How do you know the “right” number of engagements to expect on your social posts? Is 100 likes a lot or a little? The answer is, it depends.
That’s where social media benchmarks come in. This industry-specific data tracks the norms or averages for specific metrics like social media engagement and follower growth. It gives you an understanding of how businesses similar to yours are doing — and a better sense of what those 100 likes really mean.
Keep reading to learn more about the process of social media benchmarking. This post includes up-to-date benchmarks for key industries to help you understand how your social results stack up right now.
Bonus: Get a free social media analytics report template that shows you the most important metrics to track for each network.
A social media benchmark is an average result that serves as a standard by which other businesses in the same industry or category can be measured or judged. The benchmark is essentially the norm for social media marketing success. Think of it as the level of social media performance all businesses within a category should try to reach or exceed.
Social media benchmarks are important because they provide context for your social media KPIs. There’s always value to tracking your own social media metrics and growth over time, even in isolation. But when you place that data in the context of the larger industry picture, you can better understand where there are real opportunities for improvement.
You can also use benchmarks to set realistic goals expectations. Some industries (like entertainment) will by nature have greater reach than others (like health care). When you know what’s “normal” for your industry, you can set reasonable milestones that allow you to achieve real growth without burning out your social team.
Manually compiling reliable social media benchmarks by industry can involve a lot of very finicky and frustrating research.
Fortunately, Hootsuite Analytics has a built-in social media benchmarking tool that allows you to compare the performance of your social accounts against the average of brands in your industry with just a couple of clicks.
To access this new feature, head to Analytics within your Hootsuite dashboard. Under Benchmarking in the the left menu, click Industry, then click Select your industry and choose the most relevant option from the drop-down menu.
Now you can see how your results compare to average performance stats within your industry. You can set up custom timeframes, switch between networks — Instagram, Facebook, Twitter, LinkedIn, and TikTok — and look up benchmarks for the following metrics:
- Profile impressions
- Profile reach
- Audience growth rate
- Engagement rate
- Video plays
- Posting frequency
… and more.
You will also find resources to improve your performance right in the summary section:
And, if you need to present your results to your team, boss, or other stakeholders, you can easily download your comparison report as a PDF file.
Let’s look at a snapshot of some of the most important social media benchmarking data for 2023. We focus here on four key metrics:
- Page/profile impressions: The number of times content from or about your profile or page appears on someone’s screen. Note that this number is not the same as reach. Reach indicates the number of accounts that see your content. Impressions will usually be higher because one account might view your content multiple times.

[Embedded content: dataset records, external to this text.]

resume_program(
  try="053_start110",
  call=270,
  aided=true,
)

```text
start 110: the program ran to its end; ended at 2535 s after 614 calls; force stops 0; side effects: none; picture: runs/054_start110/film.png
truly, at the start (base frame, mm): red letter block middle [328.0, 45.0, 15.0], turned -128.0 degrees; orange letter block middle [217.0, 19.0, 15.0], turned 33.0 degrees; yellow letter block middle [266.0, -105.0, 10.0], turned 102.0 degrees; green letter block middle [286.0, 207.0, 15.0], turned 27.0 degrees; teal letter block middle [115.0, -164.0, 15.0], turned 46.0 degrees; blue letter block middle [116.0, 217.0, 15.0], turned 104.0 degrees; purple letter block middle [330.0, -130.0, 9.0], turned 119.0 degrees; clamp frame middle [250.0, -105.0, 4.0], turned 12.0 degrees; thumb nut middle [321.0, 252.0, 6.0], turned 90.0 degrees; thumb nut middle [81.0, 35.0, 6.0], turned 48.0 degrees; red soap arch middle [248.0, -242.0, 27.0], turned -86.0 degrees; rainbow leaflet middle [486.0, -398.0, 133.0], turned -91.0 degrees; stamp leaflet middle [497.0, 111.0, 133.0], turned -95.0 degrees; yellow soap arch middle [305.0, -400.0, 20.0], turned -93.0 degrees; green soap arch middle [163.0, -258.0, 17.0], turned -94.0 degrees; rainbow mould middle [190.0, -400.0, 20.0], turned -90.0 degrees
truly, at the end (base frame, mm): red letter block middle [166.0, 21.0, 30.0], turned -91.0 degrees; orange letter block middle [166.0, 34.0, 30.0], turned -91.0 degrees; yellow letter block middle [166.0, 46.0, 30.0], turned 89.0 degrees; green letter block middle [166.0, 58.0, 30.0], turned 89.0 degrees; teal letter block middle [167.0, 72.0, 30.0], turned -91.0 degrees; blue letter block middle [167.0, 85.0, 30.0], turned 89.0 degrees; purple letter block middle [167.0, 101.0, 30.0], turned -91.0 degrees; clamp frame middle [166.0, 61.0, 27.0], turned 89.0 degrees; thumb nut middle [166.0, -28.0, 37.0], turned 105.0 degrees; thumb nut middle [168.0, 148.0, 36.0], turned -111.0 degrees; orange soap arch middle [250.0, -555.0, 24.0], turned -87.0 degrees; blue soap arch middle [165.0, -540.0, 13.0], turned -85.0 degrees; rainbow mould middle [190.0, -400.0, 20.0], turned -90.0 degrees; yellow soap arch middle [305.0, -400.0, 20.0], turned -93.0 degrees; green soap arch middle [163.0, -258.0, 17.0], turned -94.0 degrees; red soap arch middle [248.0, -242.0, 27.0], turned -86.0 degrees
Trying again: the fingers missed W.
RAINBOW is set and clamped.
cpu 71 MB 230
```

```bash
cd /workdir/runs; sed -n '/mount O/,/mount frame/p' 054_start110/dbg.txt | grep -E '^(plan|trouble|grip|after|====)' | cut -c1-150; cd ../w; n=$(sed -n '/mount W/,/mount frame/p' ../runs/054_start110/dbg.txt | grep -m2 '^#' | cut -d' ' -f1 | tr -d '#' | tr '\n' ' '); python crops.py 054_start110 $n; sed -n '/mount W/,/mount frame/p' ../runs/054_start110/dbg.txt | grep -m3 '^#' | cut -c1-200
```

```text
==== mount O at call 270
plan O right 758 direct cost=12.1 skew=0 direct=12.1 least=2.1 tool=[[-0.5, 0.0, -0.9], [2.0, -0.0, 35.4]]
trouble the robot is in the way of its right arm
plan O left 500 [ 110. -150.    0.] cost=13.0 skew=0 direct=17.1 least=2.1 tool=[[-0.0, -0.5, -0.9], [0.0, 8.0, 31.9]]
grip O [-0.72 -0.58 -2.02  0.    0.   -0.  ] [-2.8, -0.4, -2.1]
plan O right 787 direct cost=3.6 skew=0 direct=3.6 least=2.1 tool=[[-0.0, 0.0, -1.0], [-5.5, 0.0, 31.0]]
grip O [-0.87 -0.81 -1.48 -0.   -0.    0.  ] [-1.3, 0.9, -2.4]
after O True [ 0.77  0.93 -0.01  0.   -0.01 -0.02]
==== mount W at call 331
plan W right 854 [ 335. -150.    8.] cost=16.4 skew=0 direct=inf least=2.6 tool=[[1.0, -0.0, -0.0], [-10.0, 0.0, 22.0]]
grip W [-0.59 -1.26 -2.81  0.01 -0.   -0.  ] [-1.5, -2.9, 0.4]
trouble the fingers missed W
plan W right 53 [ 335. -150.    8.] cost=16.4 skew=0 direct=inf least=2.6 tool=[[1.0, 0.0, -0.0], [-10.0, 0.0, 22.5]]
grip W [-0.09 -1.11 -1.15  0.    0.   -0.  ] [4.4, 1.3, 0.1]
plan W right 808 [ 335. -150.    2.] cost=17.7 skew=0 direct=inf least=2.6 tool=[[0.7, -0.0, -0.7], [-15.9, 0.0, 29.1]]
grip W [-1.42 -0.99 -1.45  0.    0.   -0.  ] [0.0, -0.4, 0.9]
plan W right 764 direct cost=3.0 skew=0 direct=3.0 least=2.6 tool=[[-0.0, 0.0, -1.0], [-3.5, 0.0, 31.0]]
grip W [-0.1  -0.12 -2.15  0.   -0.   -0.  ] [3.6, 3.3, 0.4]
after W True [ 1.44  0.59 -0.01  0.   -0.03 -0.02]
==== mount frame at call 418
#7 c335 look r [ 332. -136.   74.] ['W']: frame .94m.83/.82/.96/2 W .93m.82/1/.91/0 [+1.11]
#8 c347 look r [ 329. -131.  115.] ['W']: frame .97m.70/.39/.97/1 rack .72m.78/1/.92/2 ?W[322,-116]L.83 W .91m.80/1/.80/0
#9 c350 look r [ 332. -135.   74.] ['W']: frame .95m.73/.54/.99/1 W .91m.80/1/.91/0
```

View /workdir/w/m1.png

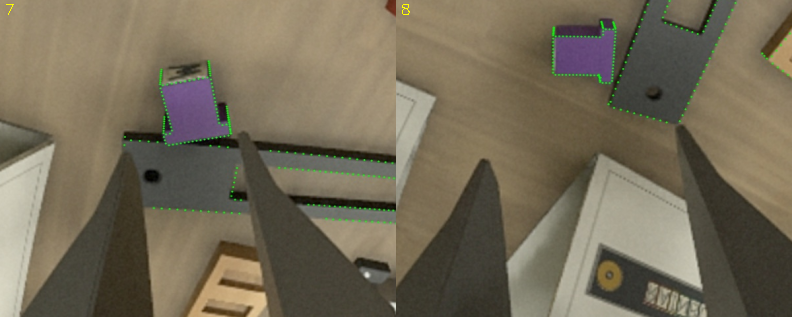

- Audience growth rate: Rather than a simple count of new followers, this is a measure of how your audience is growing (or shrinking) as a percentage of your existing followers.
- Post engagement rate: Total engagements (likes, comments, saves, shares) divided by your total audience, expressed as a percentage.
- Posting frequency: The average number of posts shared per day.
Combined, these benchmarks give you a good sense of how your social accounts stack up against the competition in terms of both output and performance.
It’s important to compare like with like, so we’ve provided separate social media benchmarks for Facebook and Instagram in each category. The impressions numbers are based on a 30-day period.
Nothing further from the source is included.